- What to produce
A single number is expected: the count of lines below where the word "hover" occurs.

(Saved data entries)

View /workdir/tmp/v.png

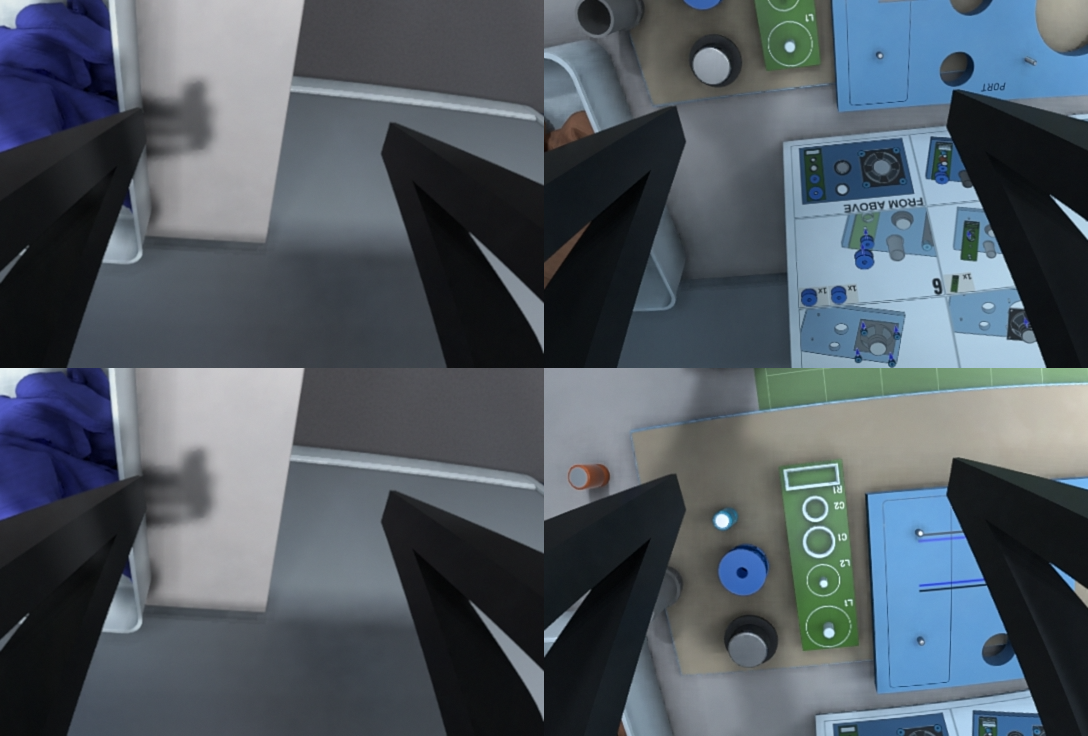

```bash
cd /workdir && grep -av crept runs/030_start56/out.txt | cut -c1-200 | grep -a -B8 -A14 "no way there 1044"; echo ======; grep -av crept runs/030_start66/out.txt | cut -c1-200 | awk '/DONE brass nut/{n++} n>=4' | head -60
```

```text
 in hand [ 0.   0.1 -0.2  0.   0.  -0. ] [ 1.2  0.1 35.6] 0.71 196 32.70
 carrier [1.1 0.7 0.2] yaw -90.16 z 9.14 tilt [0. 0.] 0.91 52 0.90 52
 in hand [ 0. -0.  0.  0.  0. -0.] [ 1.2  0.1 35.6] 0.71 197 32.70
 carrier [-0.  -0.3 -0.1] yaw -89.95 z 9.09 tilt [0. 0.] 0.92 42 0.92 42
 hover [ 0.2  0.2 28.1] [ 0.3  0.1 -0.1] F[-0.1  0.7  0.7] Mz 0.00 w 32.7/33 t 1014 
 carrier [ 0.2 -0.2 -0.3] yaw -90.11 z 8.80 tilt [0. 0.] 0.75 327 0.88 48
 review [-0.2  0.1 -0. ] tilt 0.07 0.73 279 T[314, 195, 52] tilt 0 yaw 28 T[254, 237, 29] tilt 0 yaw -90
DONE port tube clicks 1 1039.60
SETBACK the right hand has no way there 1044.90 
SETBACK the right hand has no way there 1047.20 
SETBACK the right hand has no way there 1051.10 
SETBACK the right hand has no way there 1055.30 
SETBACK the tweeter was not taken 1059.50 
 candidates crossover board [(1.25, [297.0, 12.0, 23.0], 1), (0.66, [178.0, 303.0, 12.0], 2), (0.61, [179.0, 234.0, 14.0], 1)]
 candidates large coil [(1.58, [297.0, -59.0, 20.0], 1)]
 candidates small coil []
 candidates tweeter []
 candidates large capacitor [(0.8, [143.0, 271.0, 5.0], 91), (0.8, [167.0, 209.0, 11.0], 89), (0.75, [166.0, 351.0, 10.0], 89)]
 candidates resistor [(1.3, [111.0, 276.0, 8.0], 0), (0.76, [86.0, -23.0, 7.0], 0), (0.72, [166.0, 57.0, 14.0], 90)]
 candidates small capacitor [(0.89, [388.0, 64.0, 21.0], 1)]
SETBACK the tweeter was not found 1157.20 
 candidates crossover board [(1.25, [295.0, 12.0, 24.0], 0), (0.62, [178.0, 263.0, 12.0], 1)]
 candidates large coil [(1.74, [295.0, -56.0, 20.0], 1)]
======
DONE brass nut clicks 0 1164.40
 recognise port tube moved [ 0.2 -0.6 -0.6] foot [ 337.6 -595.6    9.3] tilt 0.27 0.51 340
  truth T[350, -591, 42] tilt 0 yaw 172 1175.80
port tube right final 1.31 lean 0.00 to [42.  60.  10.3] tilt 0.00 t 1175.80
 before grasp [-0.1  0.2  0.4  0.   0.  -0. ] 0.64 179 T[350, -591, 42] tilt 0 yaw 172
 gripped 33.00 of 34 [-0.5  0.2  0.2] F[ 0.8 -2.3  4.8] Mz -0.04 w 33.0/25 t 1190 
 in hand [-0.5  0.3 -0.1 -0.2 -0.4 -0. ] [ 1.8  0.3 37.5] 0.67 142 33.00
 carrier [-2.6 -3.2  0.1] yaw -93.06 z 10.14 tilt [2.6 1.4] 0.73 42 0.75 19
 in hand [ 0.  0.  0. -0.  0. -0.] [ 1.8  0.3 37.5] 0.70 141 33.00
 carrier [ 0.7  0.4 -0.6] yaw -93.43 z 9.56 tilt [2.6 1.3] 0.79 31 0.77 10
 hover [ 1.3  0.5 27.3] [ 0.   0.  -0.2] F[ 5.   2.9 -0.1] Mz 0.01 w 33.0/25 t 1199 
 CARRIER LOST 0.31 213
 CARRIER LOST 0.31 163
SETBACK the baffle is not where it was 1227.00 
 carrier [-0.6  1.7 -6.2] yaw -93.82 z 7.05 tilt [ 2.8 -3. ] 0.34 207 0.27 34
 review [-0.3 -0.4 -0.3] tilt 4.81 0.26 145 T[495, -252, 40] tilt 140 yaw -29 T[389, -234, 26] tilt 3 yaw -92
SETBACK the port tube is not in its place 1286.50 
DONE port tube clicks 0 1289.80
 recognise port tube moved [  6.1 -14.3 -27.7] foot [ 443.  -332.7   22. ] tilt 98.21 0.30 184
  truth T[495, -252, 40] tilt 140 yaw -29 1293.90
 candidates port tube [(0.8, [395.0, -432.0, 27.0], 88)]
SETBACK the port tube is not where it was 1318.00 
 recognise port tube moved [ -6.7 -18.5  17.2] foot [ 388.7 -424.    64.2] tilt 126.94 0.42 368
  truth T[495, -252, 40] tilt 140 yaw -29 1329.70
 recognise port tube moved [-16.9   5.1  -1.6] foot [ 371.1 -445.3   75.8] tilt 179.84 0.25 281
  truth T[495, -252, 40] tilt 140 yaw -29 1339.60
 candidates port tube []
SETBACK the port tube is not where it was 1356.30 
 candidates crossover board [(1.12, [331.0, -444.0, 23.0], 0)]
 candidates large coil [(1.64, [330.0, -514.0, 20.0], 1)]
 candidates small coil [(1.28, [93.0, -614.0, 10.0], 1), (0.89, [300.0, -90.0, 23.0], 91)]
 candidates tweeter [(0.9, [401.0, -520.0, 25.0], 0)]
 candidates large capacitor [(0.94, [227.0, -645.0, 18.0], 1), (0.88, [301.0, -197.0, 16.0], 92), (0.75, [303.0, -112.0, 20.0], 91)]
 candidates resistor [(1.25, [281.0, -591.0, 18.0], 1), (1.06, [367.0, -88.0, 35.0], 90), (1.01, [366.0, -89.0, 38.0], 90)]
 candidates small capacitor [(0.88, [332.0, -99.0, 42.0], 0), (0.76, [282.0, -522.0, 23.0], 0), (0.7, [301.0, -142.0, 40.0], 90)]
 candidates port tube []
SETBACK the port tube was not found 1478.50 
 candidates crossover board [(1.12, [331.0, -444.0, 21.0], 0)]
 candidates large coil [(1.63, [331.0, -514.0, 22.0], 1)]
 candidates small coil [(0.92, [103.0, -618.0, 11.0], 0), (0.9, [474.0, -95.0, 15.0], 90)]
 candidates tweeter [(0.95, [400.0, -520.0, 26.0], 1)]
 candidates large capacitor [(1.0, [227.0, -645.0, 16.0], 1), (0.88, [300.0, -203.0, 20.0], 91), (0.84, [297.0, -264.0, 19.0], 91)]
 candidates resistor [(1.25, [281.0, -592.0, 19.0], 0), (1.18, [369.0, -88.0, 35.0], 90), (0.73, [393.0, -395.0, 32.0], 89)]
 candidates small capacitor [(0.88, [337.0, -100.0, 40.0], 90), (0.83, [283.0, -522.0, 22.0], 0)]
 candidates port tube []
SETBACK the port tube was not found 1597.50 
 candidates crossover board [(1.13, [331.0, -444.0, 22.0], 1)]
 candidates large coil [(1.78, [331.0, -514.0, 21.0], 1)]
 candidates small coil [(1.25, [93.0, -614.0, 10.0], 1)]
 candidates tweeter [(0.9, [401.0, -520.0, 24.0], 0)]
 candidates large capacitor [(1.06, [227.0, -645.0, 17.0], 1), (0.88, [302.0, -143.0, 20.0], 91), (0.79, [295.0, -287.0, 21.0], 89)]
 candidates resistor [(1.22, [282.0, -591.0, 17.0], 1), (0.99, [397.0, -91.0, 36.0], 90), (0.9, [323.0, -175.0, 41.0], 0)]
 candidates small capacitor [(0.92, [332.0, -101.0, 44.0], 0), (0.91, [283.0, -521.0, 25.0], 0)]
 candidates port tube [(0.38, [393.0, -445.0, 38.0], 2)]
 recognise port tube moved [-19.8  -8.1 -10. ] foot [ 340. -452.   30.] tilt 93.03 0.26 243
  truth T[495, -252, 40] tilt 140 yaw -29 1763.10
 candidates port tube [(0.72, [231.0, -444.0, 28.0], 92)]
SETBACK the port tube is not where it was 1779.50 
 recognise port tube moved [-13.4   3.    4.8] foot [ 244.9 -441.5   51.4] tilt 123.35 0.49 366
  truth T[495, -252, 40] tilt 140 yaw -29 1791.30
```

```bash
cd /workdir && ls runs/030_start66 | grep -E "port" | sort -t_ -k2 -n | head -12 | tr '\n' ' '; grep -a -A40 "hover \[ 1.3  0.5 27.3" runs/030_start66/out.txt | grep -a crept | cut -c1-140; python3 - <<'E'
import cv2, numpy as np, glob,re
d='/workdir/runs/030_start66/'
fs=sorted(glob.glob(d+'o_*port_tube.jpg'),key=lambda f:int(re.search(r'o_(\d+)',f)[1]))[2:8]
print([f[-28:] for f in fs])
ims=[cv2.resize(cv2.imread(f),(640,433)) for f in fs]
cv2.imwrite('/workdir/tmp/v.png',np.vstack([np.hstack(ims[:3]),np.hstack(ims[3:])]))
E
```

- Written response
3